Carrie, thank you for sharing your story here. Like many of your readers I've followed you for years and I'm glad to know the story behind the lessened blog posts and simultaneously heartbroken that I didn't specifically know to pray for you during that time. Thanks you for making yourself vulnerable here - I know others will be blessed by your words.
Juice, I just stopped by your blog to say thank you and I see you're no longer blogging...good for you for making the choice that's best for you! I hope you visit here to see my sincere thanks for your words though. Wish I could say them in person to all of you! :)
I too have a blog clotting issue and lost a baby in the 3rd trimester. Thankfully, I was able to have two healthy babies after that. I'm so sorry to hear about the pain and struggle you went through. Thank you so much for sharing. I really appreciate your openness. I've enjoyed your blog for years and I'm glad you are back to posting
Monica (or the Writer Chick!), I just tried to email you and it keeps bouncing back, boo! If you can, email me privately, I'd love to get together. Thank you so much for your sweet comment...it "filled my bucket," as my kids say! :)
Carrie
Beautifully written! My sister and I both sent your post to each other to read the day you wrote it! HA.
I, too, struggled with years of infertility and miscarriages and wearing a "happy face". I stopped blogging and struggled greatly with depression. It's refreshing to see that I was not alone. Thank you for your real words.
By the way, my 2nd living child was born in 2013, 8.5 years after his sister and he is such a little blessing to us all! I know you are enjoying your little Vivian just as much!
SO honored to have inspired you, Carrie. When I stop and think about it too much, sharing my heart on the internet with people I don't know feels crazy, but if I keep my heart to myself, I miss out on the joy and privilege of knowing that God uses our broken stories for so much glory and goodness. Proud of you for stepping out of your comfort zone here. Blessings to you!
P.S. Holly Mathis is a friend as well. I love her style and her heart.

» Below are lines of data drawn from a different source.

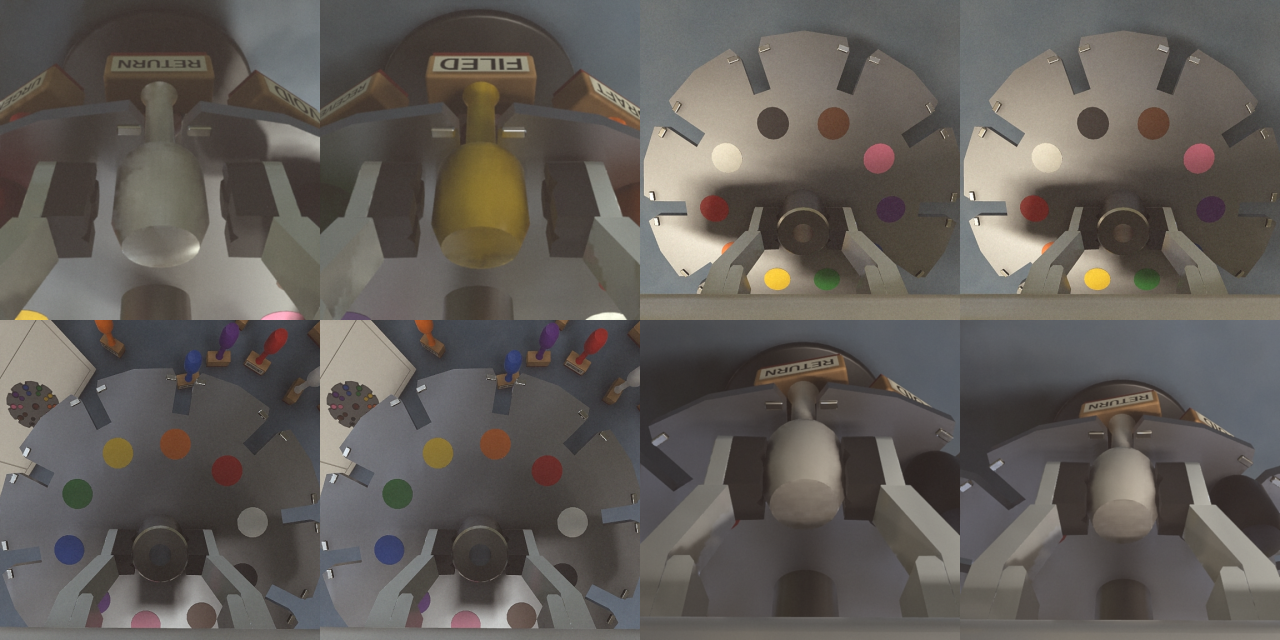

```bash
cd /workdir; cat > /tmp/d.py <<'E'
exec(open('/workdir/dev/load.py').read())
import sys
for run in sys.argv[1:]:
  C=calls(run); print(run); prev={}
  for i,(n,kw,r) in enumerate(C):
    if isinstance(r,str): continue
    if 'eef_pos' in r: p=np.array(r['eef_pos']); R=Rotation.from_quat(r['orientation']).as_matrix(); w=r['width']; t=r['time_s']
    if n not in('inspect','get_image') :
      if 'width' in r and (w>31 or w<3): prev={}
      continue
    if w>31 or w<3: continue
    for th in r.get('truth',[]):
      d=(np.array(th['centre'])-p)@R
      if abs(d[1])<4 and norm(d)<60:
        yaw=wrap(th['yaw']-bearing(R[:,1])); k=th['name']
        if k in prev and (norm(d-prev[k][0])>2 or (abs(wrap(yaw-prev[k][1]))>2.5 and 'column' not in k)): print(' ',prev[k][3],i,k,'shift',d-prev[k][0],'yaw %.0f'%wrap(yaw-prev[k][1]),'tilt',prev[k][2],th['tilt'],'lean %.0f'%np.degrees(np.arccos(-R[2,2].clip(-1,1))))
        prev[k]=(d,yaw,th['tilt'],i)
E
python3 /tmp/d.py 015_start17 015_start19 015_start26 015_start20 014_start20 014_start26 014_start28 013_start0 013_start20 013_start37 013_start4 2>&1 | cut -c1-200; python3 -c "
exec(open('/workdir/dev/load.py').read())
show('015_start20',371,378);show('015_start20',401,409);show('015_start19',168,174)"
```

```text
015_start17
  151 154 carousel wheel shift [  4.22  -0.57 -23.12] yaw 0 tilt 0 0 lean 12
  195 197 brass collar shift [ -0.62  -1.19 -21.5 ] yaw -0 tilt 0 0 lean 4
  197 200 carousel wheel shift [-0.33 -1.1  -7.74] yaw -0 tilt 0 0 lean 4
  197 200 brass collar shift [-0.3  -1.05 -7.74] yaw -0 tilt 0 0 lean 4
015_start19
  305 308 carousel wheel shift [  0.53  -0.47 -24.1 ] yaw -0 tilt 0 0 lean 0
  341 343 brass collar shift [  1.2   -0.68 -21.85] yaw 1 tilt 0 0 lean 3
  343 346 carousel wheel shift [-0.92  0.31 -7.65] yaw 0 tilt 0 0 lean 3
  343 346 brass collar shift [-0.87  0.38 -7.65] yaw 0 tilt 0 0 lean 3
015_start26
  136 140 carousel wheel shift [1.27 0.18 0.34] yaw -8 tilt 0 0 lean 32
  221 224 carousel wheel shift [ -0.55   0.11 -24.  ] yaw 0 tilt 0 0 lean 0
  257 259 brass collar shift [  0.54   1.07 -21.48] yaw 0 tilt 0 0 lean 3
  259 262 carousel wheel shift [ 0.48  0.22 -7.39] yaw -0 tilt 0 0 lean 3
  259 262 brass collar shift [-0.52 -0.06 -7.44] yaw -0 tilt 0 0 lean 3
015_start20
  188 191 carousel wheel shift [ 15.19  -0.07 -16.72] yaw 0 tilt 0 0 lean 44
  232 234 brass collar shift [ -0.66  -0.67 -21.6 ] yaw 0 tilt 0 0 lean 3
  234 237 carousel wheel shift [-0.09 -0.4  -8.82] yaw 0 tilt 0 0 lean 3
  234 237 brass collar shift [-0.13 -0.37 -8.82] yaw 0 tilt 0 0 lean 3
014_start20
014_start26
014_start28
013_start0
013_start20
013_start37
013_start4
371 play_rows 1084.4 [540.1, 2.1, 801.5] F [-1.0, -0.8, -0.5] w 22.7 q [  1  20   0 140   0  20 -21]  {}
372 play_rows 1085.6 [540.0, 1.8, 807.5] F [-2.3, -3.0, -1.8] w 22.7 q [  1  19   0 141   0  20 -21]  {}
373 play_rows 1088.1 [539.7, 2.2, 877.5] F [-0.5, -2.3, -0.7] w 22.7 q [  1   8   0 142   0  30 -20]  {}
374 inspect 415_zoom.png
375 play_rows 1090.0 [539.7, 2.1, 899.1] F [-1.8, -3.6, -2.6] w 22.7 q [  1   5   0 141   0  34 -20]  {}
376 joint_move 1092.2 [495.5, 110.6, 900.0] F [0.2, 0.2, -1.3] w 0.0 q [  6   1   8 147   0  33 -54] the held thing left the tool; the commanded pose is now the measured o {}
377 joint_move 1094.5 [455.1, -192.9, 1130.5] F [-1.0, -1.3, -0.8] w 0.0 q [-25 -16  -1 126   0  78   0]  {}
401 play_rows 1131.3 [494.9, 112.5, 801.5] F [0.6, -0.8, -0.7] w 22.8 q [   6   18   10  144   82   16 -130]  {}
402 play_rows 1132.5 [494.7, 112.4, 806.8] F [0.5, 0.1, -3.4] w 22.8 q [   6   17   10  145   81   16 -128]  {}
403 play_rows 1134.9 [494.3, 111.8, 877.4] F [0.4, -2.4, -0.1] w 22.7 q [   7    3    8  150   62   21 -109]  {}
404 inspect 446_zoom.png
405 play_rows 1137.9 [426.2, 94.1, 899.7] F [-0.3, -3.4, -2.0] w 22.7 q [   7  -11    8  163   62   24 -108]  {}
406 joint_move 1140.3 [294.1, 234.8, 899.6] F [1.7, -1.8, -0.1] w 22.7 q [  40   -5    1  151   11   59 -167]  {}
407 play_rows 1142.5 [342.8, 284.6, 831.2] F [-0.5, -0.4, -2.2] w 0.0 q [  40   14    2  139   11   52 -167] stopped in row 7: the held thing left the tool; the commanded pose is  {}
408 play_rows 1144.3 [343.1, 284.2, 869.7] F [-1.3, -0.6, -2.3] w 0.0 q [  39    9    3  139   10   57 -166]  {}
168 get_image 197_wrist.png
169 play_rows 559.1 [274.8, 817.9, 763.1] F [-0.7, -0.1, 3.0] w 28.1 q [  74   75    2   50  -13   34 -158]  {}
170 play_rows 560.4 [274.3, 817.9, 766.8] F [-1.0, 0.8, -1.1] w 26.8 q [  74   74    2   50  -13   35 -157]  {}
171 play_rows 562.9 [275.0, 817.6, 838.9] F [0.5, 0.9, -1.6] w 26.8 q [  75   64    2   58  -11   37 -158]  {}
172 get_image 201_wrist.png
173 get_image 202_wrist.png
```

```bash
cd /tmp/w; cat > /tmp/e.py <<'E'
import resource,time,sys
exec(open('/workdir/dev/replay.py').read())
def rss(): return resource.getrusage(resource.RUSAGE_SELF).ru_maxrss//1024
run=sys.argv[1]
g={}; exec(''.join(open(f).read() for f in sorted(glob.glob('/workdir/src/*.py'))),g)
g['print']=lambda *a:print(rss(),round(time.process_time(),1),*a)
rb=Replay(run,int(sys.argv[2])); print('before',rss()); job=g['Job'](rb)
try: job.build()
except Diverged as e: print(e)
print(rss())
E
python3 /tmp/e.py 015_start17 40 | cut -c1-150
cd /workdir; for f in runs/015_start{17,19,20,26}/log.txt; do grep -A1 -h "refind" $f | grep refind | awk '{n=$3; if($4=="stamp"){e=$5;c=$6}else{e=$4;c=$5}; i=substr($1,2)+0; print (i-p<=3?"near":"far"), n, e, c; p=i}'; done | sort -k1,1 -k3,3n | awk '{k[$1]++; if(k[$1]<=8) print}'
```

Thank you so much for sharing this post. I know it must have been hard for you. I think I may have said this before, but your blog was one of the first I ever read when my friend first introduced me to the world of blogging. It is still one of my very favorites! Thank you for being so real.
I, too, suffered a miscarriage at 12 weeks. I also had unexplained infertility. We have a precious 12 year old son and a sweet angel, Caroline, in heaven. It gives me great joy to know I have a baby to rock for all eternity!
I look forward to your future posts.
Hello! I am catching up on your blog after a long hiatus and just felt compelled to comment on this. I am always reminded to take all of my perceptions of others with a grain of salt because I know people of perceptions of my life. I have a successful career, two children, 20 and 10 and am married to the love of my life. I have a lovely home, car, etc. From the outside, my life looks like a great set up! I AM happy, I LOVE my children and my husband, I am GOOD at my career. What people do not know is that I grieve for my parents after 4 and nearly 2 years, I have high anxiety and have suffered from depression for many years. From the outside, things look perfect. My life is not perfect but I DO strive to live a better life, accept the things I cannot change and deal with challenges the best way I know how. Thanks for reminding us that things do not have to be perfect to be manageable and happy. :)
Thank you for commenting, Cathy, and I couldn’t agree more. I want to be the type of person who “shows her hand,” so to speak. There is just no way any of us have it all together but we certainly try to fool each other! :) I’d rather let people into the mess than present a perfect exterior. And I am happy for you that your life is manageable and happy despite your unique challenges. Truly, thank you for sharing them with me.